Greek drama book-ended the week that led to sharp flight-to-quality trades on Monday and Friday. Meanwhile, Treasury supply weighed on the market the days in between, which caused 10-year note yields to surge to 2.047% by Thursday's close from 1.90% at Monday's close.

For the most part, agency MBS investors took the rallies and sell-offs in a mostly supportive stride given the current outlook of low rates through late 2014, attractive carry and yield, and QE3 prospects.

This was demonstrated by the performance of Barclays Capital's MBS Index in the past week through Thursday, Feb. 9 of 24 basis points in excess return versus Treasurys compared with 0 basis points for ABS and 18 basis points for CMBS.

The major factors that influenced trading this week included prepayment news, supply and QE3 prospects. Speeds in January slowed more than expected. This generated buying across the stack. Higher coupons, in particular, benefited as Home Affordable Refinance Program (HARP) 2.0 was MIA and analysts expect it will be a few more months before refinancings associated with the recent changes become more noticeable.

While lenders can begin to take applications on Dec. 1, there has been a delay associated with Fannie Mae's DU not being updated for the HARP changes until March, while loans with LTVs greater than 125% cannot be placed into pools until June.

Investors required a concession to take down the $72 billion Treasury Refunding this week and sell-offs usually lead to increased mortgage banker supply as they reduce their pipelines.

Indeed, originator selling remained at an elevated $2 billion per day average this week, while the Federal Reserve remained a steady buyer in 3.5% and 4.0% coupons.

The Fed's latest report of weekly purchases indicated daily average buying of $1.25 billion which covered around 60% of the daily supply. Banks, money managers, hedge funds and others advantageously mopped up the excess supply as the 10-year note yield backed up towards 2.0% and prices eased away from recent highs.

Private investors have been opportunistic buyers this year, in large part because of the prospects of QE3.

Despite some recent favorable jobs news (including Initial Claims this week), QE3 odds appeared to be holding in the 40% area, unchanged from before the strong non-farm payrolls print.

In the latter part of January, JPMorgan and Wells Fargo put the odds of additional quantitative easing at around 40% and 50%, respectively. Research this week from analysts at Credit Suisse also stated that the market is pricing in favorable odds at around 40%, which they said was up 10%-15% from a few weeks ago.

Helping to support those odds were comments from Fed Chairman Ben Bernanke and San Francisco Fed President John Williams.

At an National Association of Home Builders conference on Friday, Bernanke noted the importance housing has been historically to the economy's growth and "that has not played out this time."
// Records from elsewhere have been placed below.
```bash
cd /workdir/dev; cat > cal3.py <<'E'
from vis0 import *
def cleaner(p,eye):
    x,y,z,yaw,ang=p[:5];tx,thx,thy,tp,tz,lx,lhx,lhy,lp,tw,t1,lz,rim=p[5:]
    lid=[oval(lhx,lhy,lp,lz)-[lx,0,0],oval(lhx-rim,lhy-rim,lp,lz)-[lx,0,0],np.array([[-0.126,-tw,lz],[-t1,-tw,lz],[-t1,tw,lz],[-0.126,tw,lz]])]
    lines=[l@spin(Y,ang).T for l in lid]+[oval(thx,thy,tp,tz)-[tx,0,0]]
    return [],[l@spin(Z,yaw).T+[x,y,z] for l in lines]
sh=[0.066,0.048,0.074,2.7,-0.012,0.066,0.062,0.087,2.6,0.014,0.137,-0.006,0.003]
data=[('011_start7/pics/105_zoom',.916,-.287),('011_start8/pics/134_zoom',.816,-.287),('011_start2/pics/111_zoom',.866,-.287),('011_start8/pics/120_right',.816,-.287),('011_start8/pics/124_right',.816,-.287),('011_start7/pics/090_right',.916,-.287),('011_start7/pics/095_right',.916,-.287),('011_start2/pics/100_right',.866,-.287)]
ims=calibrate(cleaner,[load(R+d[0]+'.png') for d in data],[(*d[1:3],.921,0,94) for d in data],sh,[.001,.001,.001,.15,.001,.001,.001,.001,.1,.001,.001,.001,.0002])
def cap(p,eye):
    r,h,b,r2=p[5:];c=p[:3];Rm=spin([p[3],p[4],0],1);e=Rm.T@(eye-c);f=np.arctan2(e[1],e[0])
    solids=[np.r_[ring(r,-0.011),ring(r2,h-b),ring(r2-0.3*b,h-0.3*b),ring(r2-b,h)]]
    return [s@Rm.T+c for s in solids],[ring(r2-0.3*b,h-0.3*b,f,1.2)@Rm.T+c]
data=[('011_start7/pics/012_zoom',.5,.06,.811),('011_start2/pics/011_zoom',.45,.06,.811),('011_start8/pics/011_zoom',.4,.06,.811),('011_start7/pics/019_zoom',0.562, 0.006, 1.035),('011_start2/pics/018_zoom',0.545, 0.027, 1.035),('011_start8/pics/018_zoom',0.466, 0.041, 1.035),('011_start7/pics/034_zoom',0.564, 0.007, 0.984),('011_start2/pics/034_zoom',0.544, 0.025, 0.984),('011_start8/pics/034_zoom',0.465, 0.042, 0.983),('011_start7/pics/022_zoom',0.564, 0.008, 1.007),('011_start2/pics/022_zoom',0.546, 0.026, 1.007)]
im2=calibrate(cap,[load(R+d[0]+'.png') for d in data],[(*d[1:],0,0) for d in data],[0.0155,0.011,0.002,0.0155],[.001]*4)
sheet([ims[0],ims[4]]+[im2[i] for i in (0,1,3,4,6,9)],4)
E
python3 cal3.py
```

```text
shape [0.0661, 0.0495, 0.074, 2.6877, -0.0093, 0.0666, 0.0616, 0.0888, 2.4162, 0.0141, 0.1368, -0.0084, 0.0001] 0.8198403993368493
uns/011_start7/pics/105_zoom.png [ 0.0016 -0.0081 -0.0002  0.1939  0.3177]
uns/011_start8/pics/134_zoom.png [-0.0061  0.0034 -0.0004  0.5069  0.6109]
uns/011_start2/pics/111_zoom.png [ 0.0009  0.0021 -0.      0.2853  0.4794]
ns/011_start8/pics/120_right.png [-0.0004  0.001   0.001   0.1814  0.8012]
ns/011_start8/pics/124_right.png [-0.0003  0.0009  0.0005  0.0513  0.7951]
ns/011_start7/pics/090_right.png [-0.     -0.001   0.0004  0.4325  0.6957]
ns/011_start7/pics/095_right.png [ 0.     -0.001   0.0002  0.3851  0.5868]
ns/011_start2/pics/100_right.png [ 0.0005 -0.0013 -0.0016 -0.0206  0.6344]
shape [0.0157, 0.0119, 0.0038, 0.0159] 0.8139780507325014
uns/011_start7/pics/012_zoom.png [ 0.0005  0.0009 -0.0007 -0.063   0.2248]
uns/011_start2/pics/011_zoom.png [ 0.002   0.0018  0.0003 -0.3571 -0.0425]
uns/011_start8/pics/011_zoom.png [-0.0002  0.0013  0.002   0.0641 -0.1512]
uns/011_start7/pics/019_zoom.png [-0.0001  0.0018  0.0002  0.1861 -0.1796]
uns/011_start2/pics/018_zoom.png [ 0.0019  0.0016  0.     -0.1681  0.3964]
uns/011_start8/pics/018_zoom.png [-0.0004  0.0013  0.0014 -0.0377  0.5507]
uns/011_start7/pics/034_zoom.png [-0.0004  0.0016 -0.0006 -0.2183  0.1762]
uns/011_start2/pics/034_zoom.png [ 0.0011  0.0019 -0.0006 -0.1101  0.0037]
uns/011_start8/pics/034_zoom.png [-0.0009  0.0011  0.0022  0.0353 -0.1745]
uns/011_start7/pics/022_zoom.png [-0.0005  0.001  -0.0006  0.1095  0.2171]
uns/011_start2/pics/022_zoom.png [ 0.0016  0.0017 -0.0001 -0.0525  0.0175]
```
In his concluding remarks he stated that in addition to the impact of the supply/demand imbalance in housing caused by the sizeable amount of foreclosures and difficulty for potentially creditworthy borrowers to obtain mortgages, "the troubled housing market depresses construction activity and employment." Therefore, "we need to continue to develop and implement policies that will help the housing sector get back on its feet."

This speech followed on testimony he gave earlier in the week before the Senate Budget Committee that was unchanged from last week's appearance before the House Budget Committee despite the strong jobs report.

Meanwhile, the dovish Williams remarked that the Fed might still need to add accommodation if the economy loses momentum or if inflation remains well below 2%. He added that in the event of QE3, the best way to help the economy would be through MBS purchases.

Timing, however, is as elusive as potential implantation. BNP Paribas economists said they continued to expect QE3, although they are now looking for it to occur in June versus April. Societe Generale analysts, however, expects QE3 to be announced at the Federal Open Market Committee's April meeting as their analysts believe the current strength in the U.S. economy is not sustainable.

In other mortgage related activity, trading in specified pools was active with continued strong demand for call protected paper with payups strengthening; 15/30s were mixed according to the yield curve changes, while GNMA/FNMAs also were higher as improved yields drew in overseas buying in GNMAs.

Also aiding GNMAs was a bill — The FHA Emergency Fiscal Solvency Act of 2012 — introduced by Reps. Judy Biggert (R-IL) and Shelley Capito (R-WV) that would provide the Federal Housing Administration (FHA) "with the tools it needs to shore up the health of the FHA insurance fund." Biggert added "The FHA’s cash reserves are down to dangerous levels, and taxpayers cannot afford another Fannie- and Freddie-style bailout." If passed it would likely lead to lower supply in GNMAs as some borrowers would not be able to afford the higher fees.

For the week through Thursday, Tradeweb volume averaged 124% compared with 153% last week. Month-to-date, the Barclays MBS Index has recorded excess return of 30 basis points compared to 9 for ABS, 58 for CMBS and 97 for Corporates.

The 30-year current coupon yield was higher to 2.87% from 2.81% with the spread to 10-year notes holding in the high 80 basis point area.